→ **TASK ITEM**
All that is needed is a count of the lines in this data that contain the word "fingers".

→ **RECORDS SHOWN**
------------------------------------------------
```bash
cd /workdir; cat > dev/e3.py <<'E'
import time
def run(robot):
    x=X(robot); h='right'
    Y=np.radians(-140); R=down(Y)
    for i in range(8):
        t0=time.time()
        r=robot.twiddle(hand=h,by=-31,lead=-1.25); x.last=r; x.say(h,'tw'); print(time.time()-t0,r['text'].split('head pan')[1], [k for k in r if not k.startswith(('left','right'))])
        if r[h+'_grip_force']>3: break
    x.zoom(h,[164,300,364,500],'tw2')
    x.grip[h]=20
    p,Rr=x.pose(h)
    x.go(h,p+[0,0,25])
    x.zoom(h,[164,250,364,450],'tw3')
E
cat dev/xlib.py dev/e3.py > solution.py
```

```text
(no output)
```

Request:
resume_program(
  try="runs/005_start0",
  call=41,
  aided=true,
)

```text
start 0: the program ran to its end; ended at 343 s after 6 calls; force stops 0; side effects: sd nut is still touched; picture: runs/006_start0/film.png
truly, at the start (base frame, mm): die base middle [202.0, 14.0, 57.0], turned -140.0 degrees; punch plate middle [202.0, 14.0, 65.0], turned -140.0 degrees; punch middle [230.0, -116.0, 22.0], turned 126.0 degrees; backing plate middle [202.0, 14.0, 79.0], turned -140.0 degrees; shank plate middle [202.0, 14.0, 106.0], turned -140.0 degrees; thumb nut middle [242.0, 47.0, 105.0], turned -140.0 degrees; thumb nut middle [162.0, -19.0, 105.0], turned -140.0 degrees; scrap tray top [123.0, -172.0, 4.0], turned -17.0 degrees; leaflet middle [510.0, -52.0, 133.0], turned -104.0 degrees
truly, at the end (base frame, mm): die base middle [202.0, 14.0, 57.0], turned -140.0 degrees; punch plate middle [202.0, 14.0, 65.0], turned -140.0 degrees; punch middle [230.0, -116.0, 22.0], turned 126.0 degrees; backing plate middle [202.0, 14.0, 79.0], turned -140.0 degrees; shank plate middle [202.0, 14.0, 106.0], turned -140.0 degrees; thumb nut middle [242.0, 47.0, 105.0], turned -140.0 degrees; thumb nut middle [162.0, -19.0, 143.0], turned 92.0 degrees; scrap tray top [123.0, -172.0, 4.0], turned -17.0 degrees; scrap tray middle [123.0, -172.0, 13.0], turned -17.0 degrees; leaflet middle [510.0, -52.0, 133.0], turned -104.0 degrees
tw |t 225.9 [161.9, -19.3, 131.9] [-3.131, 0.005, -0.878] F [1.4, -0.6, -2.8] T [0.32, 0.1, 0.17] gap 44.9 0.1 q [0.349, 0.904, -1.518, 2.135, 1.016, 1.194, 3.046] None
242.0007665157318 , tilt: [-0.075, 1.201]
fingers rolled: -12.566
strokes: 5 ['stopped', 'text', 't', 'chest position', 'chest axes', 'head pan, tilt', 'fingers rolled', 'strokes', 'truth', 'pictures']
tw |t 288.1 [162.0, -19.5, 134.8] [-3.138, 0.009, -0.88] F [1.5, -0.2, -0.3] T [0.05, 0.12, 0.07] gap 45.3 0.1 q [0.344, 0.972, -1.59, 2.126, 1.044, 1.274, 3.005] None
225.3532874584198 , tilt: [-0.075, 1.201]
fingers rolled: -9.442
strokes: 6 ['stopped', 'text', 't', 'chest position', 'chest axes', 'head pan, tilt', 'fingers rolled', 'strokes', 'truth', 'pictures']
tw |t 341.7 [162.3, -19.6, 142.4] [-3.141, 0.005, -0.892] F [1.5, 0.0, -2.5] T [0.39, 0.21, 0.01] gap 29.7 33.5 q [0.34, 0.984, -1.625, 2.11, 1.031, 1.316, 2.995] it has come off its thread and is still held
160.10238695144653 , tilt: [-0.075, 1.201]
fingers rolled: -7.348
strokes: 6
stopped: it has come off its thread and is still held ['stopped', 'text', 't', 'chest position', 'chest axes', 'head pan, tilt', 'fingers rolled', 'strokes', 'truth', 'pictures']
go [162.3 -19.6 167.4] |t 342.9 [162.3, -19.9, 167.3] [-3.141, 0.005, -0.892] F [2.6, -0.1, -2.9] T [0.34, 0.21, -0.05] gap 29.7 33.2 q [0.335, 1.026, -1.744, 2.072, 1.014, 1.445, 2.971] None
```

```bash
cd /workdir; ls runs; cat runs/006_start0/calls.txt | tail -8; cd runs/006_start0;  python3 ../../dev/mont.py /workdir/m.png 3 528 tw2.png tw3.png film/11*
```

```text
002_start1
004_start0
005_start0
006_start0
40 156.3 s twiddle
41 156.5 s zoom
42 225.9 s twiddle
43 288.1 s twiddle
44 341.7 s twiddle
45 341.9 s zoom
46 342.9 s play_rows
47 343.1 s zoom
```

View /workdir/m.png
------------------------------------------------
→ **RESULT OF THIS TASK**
6